Le régime de retraites complémentaires Agirc-Arrco doit réexaminer 100.000 dossiers présentant un risque d’erreurs, selon une source au conseil d’administration. Environ 10.000 retraités étaient enregistrés comme « des personnes de plus de 110 ans », ce qui pourrait indiquer qu’ils sont décédés.


Certains retraités pourraient-ils enfin recevoir des sommes qui leur ont été indument retirées ? Le régime des retraites complémentaires Agirc-Arrco s’apprête à réexaminer 100.000 dossiers susceptibles de contenir des erreurs. Cela inclut probablement des retraités dont la pension a été suspendue à tort et qui devraient recevoir les paiements dus.

C’est en décembre que l’Agirc-Arrco, après avoir pour la première fois croisé ses bases de données avec celles de la Direction générale des finances publiques, a identifié 100.000 dossiers présentant des « incohérences » et nécessitant un « réexamen », a déclaré mardi à l’AFP une source au conseil d’administration.

Parmi ces dossiers, environ 10.000 concernaient des personnes de plus de 110 ans, ce qui pourrait indiquer qu’elles sont décédées. D’autres retraités ont également vu leurs pensions de droit direct ou de réversion suspendues à tort sans avoir effectué de réclamations, a ajouté cette source, confirmant des informations des Echos.

Deux catégories de retraités sont particulièrement concernées : d’une part, des veufs ou veuves touchant des pensions de réversion qui n’ont pas répondu, de manière répétée, aux courriers et courriels leur demandant de « certifier qu’ils ne se sont pas remariés » ; d’autre part, des retraités vivant à l’étranger qui n’ont pas fourni la preuve de leur vivant, comme ils doivent le faire chaque année. En cas d’absence de réponse, les paiements peuvent être suspendus.

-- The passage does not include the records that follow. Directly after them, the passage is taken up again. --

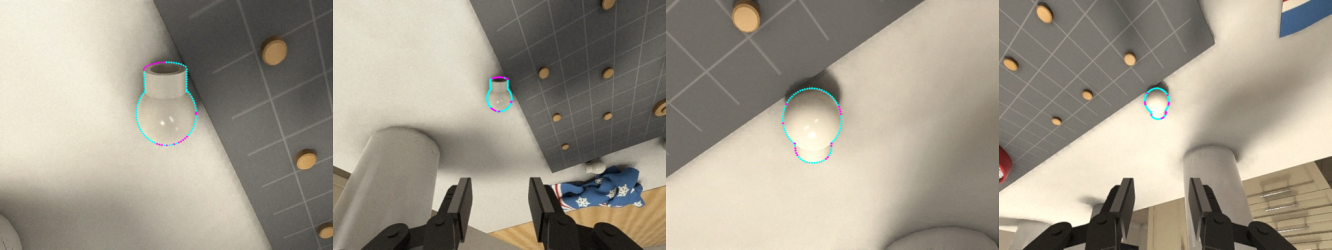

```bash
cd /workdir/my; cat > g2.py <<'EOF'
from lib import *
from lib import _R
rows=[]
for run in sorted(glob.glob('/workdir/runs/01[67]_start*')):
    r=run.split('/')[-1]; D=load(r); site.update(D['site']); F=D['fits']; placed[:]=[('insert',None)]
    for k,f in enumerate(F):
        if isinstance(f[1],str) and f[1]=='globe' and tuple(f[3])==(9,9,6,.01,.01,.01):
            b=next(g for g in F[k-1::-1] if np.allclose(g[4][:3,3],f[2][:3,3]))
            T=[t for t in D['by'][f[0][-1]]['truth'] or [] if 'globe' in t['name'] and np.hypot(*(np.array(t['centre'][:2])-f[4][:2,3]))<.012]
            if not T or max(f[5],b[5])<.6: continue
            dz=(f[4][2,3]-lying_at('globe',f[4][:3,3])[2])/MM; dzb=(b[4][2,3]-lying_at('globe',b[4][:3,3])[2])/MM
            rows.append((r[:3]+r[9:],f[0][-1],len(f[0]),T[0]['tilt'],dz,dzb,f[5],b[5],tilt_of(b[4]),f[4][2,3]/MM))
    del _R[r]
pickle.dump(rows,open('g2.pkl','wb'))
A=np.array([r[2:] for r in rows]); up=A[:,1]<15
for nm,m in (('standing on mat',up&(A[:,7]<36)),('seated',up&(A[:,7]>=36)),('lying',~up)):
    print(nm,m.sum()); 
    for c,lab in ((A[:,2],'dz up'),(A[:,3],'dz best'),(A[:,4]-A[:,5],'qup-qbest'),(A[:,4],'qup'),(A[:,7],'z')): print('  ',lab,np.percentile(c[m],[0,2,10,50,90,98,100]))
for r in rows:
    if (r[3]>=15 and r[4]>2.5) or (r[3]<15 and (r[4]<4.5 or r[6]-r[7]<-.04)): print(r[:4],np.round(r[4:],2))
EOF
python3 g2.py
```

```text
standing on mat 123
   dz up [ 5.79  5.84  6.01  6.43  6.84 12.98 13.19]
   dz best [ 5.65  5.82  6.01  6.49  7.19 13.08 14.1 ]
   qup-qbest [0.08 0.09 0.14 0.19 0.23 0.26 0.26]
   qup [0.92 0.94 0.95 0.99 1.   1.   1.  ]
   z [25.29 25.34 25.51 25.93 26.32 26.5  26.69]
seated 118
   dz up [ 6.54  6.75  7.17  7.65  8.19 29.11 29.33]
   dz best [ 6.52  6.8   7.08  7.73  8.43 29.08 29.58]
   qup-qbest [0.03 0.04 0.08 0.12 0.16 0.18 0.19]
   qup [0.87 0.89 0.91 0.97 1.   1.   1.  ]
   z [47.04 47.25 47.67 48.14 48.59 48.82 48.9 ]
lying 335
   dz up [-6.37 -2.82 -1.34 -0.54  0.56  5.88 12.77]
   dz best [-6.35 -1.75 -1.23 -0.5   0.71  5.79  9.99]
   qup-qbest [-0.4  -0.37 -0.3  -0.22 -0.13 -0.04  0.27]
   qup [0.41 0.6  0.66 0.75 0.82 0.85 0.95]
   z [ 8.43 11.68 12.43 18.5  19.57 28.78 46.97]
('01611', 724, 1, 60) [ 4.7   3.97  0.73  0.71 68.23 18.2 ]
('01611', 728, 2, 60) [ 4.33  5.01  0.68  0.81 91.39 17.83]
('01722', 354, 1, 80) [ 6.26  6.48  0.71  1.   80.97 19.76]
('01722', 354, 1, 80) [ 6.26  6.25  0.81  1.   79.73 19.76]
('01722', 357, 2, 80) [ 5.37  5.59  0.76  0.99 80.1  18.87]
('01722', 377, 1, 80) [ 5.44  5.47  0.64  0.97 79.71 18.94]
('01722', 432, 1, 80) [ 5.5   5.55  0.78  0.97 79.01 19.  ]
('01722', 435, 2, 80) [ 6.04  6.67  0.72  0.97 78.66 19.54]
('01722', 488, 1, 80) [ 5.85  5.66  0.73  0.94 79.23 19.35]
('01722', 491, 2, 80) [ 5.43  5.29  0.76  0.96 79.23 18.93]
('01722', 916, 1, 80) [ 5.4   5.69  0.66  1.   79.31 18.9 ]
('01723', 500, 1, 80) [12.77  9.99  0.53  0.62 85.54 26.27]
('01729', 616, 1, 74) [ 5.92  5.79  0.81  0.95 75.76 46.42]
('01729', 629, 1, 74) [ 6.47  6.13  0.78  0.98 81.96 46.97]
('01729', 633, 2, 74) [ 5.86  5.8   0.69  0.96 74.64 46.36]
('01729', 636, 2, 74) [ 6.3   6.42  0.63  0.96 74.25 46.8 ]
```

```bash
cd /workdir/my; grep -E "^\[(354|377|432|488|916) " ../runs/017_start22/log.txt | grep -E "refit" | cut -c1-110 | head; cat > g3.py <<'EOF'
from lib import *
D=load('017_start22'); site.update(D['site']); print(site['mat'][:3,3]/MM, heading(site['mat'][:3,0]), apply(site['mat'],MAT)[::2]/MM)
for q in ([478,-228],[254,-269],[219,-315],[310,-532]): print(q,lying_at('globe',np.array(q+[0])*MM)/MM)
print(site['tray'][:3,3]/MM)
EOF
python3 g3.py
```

Selon une étude interne présentée en décembre au conseil d’administration, les services estimaient alors à près de 12.000 le nombre de personnes identifiées comme « lésées », avec un montant d’environ 69 millions d’euros à leur reverser. Environ 86.000 autres retraités ont également été identifiés comme ayant une probabilité « forte » d’être victimes d’erreurs, pour un montant total évalué à 778 millions d’euros.

Ce document est aujourd’hui considéré comme « obsolète », selon la source interne au conseil d’administration, qui précise que les « 10.000 à 12.000 dossiers » présentant « un doute sérieux » sont désormais en cours de traitement. Pour les autres, « un tiers à 40 % des dossiers ont été réglés », a-t-elle ajouté. Il s’agit de « personnes qui n’ont jamais rien réclamé », et pour lesquelles l’Agirc-Arrco « entreprend elle-même cette démarche » de vérification en « réexaminant les dossiers un par un », a conclu cette source.